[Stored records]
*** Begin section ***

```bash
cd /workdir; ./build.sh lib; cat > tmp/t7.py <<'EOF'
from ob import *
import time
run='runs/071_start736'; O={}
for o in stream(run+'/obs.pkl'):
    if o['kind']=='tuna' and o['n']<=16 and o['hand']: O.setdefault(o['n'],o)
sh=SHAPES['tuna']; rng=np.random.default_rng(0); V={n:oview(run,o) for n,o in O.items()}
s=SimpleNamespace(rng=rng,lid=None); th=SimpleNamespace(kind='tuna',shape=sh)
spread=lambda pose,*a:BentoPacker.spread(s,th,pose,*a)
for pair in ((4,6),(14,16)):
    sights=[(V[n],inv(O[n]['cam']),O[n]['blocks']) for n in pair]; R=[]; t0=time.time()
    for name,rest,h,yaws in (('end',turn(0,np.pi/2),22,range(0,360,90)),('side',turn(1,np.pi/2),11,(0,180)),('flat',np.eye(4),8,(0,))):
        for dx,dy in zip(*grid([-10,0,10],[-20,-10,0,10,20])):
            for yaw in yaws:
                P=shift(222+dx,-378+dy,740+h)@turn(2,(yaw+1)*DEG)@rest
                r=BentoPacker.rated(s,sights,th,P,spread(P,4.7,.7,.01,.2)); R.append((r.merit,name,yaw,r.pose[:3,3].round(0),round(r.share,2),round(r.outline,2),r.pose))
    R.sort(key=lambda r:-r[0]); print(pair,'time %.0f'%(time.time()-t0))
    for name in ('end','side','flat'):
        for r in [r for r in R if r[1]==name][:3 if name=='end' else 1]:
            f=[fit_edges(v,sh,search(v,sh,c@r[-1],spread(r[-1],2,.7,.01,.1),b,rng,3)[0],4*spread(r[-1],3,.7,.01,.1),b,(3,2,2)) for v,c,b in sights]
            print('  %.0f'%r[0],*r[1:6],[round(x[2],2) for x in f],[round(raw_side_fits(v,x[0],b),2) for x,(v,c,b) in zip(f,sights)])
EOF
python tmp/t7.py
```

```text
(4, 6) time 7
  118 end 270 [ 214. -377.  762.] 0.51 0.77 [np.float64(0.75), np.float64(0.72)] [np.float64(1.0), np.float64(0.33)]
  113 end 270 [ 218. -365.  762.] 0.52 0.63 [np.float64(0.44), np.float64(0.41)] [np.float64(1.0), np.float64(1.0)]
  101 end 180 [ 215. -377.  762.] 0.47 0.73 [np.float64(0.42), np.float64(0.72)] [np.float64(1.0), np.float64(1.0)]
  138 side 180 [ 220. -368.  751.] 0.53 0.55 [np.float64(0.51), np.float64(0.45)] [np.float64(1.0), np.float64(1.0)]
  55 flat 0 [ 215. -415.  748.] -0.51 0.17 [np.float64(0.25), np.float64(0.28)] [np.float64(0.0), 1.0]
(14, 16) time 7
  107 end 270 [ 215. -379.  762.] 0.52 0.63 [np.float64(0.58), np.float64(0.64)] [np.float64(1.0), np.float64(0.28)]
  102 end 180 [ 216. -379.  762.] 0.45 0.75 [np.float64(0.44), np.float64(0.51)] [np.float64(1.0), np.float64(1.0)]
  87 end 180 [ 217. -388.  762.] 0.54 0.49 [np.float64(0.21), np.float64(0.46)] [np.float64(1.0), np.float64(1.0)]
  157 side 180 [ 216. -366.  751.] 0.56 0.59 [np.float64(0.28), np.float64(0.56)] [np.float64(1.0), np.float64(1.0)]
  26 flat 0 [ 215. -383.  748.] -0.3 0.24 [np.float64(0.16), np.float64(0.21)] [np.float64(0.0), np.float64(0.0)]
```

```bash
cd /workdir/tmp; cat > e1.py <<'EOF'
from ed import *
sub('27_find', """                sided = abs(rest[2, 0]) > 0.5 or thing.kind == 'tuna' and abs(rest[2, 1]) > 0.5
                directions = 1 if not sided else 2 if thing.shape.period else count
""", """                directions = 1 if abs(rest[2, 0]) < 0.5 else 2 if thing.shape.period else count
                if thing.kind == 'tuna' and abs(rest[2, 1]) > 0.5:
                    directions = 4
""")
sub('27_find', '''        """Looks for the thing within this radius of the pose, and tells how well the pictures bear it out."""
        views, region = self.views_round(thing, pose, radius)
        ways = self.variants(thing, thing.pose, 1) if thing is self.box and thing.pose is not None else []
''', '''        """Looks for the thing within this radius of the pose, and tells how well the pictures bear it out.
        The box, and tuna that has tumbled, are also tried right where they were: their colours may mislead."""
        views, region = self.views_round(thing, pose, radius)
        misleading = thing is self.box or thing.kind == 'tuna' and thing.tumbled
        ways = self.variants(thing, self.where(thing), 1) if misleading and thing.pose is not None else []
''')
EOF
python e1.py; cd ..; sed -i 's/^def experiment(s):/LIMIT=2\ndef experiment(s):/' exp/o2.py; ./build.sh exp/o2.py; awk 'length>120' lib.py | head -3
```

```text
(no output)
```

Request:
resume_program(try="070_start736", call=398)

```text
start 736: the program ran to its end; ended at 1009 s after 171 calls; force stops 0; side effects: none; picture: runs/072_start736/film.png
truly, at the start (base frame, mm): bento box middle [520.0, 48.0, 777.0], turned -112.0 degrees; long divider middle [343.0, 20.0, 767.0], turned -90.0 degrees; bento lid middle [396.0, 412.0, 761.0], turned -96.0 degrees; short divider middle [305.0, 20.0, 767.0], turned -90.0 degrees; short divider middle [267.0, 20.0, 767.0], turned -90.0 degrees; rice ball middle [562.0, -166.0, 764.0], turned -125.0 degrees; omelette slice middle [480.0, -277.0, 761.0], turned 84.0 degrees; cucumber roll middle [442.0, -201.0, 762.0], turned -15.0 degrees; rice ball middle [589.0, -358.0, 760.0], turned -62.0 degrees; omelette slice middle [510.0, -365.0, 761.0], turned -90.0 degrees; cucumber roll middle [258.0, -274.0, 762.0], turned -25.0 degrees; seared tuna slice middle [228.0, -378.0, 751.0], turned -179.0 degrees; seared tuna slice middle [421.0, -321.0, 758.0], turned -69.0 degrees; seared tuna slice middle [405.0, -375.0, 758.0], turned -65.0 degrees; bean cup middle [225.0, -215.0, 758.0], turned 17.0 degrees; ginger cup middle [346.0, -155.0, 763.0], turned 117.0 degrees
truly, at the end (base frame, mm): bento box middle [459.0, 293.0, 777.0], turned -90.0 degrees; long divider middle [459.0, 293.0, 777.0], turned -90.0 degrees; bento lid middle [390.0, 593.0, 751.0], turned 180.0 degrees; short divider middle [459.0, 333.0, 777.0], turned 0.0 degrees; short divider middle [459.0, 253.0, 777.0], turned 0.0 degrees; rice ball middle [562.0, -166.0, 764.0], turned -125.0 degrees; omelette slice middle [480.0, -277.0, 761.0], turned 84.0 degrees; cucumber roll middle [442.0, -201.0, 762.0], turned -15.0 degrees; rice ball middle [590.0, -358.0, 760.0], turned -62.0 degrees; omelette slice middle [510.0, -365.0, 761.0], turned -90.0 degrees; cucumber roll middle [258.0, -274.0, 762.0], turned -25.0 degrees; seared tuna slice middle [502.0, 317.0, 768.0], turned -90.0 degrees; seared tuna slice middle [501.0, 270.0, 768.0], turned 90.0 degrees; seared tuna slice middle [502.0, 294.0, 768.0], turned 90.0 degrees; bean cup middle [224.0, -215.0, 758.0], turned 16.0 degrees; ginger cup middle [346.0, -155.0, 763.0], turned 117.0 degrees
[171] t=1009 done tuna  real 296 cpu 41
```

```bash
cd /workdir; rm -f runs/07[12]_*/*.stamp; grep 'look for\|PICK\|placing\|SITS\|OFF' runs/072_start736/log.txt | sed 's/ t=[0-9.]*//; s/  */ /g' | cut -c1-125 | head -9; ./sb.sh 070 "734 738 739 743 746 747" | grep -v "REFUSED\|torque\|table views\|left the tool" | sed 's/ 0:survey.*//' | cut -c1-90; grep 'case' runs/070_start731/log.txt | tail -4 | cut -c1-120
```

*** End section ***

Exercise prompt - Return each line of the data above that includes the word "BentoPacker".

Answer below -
spread=lambda pose,*a:BentoPacker.spread(s,th,pose,*a)
                r=BentoPacker.rated(s,sights,th,P,spread(P,4.7,.7,.01,.2)); R.append((r.merit,name,yaw,r.pose[:3,3].round(0),round(r.share,2),round(r.outline,2),r.pose))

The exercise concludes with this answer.